Английского и французского послов разъединяло всё, кроме политики их правительств в отношении Турции и торговой связи с Россией. Намерения их были одинаковы, но талантливый и ловкий граф Сегюр расположил к себе императрицу, а суховатый, хотя и ученый Фицгерберт не преуспел на этом поприще. Положение Сегюра было трудным: Франция неосторожно помогала Турции в деле подготовки войны за Черное море, вместе с тем, Людовик XVI требовал от Сегюра торговых договоров. Версаль был накануне великих событий, почва под ним колебалась, и не могло быть речи об уравновешенной политике. Сегюр действовал на свой страх и риск. Тем более не хотел он терять времени и, так же как и Фицгерберт, надеялся на откровенные беседы с императрицей во время долгого пути. Казалось, она их поощряла.
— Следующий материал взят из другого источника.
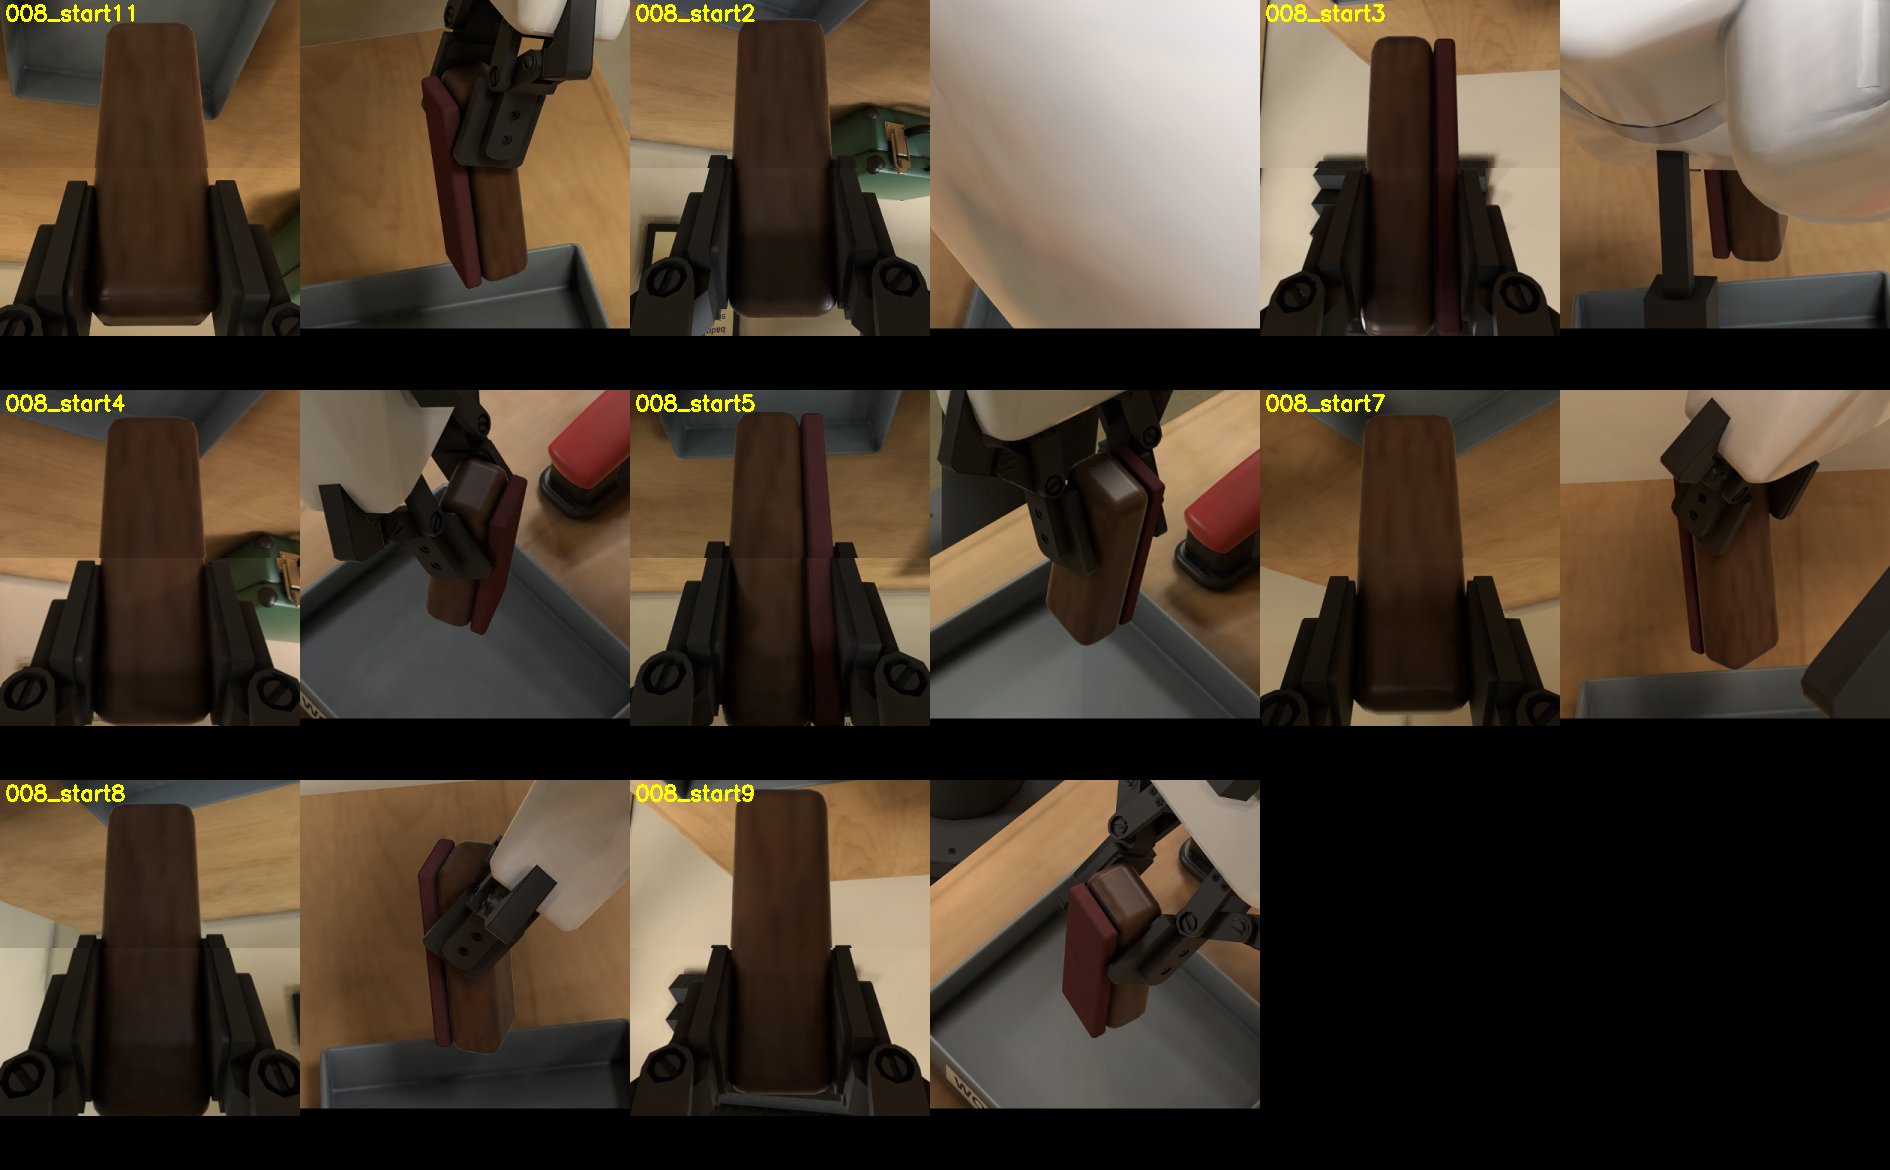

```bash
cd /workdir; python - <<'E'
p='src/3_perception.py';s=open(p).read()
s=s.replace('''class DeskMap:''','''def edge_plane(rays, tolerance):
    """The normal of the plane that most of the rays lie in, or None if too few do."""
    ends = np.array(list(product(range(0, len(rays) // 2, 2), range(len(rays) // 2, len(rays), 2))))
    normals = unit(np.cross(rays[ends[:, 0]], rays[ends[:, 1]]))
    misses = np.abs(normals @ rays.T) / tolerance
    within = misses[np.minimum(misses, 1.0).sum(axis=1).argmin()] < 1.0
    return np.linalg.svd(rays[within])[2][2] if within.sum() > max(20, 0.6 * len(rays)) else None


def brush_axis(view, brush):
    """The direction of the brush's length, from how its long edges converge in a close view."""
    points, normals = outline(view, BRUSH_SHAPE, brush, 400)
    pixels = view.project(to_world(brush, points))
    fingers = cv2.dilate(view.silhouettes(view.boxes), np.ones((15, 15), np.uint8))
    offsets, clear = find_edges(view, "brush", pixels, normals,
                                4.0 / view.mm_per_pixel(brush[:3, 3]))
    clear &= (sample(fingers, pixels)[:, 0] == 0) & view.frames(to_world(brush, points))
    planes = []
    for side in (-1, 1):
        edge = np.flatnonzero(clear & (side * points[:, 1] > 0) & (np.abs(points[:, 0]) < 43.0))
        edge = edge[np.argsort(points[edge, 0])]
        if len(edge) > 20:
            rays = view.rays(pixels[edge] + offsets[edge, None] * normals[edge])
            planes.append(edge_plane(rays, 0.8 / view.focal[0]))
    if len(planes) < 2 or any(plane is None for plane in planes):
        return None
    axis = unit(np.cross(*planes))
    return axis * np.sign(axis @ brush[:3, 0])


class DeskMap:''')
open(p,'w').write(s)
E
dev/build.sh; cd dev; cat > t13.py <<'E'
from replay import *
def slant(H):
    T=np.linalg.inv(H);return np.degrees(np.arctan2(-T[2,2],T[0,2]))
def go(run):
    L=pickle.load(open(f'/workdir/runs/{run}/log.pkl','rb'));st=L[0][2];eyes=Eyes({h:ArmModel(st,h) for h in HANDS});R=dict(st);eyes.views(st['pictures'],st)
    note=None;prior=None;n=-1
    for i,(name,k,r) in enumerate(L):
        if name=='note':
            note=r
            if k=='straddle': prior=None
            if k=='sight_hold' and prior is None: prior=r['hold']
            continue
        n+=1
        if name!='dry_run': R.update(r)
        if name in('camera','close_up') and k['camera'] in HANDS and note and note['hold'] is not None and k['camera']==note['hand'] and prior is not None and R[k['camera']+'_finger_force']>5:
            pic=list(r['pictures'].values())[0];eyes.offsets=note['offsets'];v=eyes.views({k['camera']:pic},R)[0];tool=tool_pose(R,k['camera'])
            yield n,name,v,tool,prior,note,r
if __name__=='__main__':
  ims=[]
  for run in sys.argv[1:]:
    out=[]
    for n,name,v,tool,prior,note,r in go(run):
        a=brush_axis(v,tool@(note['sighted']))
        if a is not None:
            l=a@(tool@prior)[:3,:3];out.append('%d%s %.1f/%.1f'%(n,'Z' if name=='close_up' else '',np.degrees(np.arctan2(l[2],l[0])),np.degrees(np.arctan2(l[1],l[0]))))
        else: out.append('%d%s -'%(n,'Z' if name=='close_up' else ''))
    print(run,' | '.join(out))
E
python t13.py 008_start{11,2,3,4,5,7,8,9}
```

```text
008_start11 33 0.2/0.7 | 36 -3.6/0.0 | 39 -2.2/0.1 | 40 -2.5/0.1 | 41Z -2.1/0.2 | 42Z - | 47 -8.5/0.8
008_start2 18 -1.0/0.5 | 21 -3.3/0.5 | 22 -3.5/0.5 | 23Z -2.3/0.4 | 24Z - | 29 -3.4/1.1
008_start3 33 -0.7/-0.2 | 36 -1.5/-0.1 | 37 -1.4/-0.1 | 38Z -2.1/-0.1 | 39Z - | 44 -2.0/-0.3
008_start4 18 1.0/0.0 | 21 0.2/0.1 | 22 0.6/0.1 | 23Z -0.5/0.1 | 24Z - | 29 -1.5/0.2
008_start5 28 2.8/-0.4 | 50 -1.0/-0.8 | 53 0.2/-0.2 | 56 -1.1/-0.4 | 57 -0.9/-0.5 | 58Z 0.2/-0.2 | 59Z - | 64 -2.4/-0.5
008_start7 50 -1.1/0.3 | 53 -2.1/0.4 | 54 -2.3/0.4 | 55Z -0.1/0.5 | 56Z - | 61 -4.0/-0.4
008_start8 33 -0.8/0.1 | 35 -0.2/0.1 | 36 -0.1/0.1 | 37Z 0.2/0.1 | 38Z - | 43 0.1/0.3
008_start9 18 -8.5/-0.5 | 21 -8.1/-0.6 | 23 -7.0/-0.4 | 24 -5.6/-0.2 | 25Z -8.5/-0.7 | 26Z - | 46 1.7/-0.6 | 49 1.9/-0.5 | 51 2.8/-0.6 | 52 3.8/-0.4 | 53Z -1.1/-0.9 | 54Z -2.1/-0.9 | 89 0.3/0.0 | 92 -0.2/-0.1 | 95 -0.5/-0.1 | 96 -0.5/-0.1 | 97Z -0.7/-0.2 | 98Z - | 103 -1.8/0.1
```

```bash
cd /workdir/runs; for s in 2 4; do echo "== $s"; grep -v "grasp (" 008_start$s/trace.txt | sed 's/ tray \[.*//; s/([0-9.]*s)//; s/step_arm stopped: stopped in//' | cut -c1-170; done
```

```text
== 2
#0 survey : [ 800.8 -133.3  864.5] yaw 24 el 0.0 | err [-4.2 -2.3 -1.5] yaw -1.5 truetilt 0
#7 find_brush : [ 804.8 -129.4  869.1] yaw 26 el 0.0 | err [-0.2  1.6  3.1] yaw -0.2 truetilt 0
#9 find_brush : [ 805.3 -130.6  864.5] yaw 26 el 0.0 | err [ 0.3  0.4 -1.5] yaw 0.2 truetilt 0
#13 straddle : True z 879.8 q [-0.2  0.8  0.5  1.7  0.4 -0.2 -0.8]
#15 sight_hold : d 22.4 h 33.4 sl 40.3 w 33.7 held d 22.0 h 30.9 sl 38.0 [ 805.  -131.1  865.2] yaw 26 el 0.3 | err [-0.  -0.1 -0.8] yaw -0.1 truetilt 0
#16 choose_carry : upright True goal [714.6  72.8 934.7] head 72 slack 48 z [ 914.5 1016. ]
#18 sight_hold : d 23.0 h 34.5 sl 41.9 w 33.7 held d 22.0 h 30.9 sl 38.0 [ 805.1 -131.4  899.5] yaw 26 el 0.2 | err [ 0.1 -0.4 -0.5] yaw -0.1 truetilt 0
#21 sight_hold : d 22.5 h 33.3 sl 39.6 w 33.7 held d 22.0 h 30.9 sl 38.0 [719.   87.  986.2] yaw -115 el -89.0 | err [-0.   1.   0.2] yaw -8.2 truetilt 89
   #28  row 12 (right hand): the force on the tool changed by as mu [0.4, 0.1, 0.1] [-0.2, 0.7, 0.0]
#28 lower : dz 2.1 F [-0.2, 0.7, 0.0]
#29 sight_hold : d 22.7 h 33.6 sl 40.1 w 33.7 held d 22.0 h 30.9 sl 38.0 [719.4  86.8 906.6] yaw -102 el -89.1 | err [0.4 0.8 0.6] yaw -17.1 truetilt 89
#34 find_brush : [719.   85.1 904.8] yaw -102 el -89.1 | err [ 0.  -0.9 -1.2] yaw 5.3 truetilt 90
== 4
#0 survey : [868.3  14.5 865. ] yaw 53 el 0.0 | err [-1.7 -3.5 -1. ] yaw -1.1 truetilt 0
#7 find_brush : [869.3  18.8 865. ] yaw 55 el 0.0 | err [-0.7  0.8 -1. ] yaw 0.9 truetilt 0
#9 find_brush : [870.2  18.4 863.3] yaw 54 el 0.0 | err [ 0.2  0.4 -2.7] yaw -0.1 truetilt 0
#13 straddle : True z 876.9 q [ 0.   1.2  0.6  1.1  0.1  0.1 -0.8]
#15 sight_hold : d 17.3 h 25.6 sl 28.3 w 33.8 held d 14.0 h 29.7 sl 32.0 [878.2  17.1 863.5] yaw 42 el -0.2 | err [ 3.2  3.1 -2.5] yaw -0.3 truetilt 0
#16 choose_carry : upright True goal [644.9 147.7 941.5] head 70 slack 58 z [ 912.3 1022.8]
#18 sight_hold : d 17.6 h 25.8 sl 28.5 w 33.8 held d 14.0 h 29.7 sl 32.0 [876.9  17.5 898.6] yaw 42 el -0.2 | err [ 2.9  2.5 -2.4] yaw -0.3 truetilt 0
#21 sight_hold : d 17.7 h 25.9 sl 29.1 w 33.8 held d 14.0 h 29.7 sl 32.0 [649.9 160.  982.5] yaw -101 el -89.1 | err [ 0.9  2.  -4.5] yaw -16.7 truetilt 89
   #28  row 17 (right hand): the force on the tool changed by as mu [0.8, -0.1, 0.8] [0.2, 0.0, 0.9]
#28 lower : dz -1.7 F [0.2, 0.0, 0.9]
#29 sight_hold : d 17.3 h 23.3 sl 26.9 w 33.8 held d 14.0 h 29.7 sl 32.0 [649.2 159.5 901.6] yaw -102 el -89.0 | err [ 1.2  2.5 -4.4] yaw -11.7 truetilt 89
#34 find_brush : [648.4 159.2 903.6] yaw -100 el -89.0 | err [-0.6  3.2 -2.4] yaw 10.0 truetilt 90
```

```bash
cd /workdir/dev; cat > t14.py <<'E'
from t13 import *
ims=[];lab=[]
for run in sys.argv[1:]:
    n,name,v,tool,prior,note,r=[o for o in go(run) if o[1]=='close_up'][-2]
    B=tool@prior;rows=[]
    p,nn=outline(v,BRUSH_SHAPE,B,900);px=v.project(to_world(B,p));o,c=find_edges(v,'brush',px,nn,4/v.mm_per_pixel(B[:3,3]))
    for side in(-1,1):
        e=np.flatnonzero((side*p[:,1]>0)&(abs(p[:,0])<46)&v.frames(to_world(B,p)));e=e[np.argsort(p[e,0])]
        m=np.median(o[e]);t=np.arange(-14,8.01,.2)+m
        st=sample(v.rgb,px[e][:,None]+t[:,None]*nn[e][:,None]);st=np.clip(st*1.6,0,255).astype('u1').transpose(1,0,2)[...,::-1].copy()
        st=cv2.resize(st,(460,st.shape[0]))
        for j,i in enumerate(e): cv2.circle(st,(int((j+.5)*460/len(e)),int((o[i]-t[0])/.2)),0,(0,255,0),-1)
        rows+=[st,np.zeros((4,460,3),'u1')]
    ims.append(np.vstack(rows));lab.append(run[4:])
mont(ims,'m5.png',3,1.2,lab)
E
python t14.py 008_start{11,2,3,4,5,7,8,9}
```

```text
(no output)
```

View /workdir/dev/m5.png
Ежедневно один из послов присутствовал в ее экипаже, и в беседе не избегали острых, животрепещущих тем. Но как только заходили слишком далеко, кто-либо из присутствующих, обыкновенно Нарышкин, рассказывал подходящий к случаю анекдот или произносил остроту. Турция была злобой дня, но и о ней не говорили вполне серьезно. Екатерина именовала Сегюра «эфенди». Она говорила ему: «Вы не хотите, чтобы я прогнала ваших питомцев турок. Хороши они, они вам делают честь. Будь у вас в Пьемонте или Савойе такие соседи, которые ежегодно беспокоили вас голодом и чумой, убивали и уводили бы в плен по целым тысячам ваших соотечественников, что сказали бы вы, если бы мне вдруг вздумалось защищать их?» Сегюру ничего не оставалось, как отвечать шуткой, в то время как он сгорал желанием знать мысли императрицы о близости войны.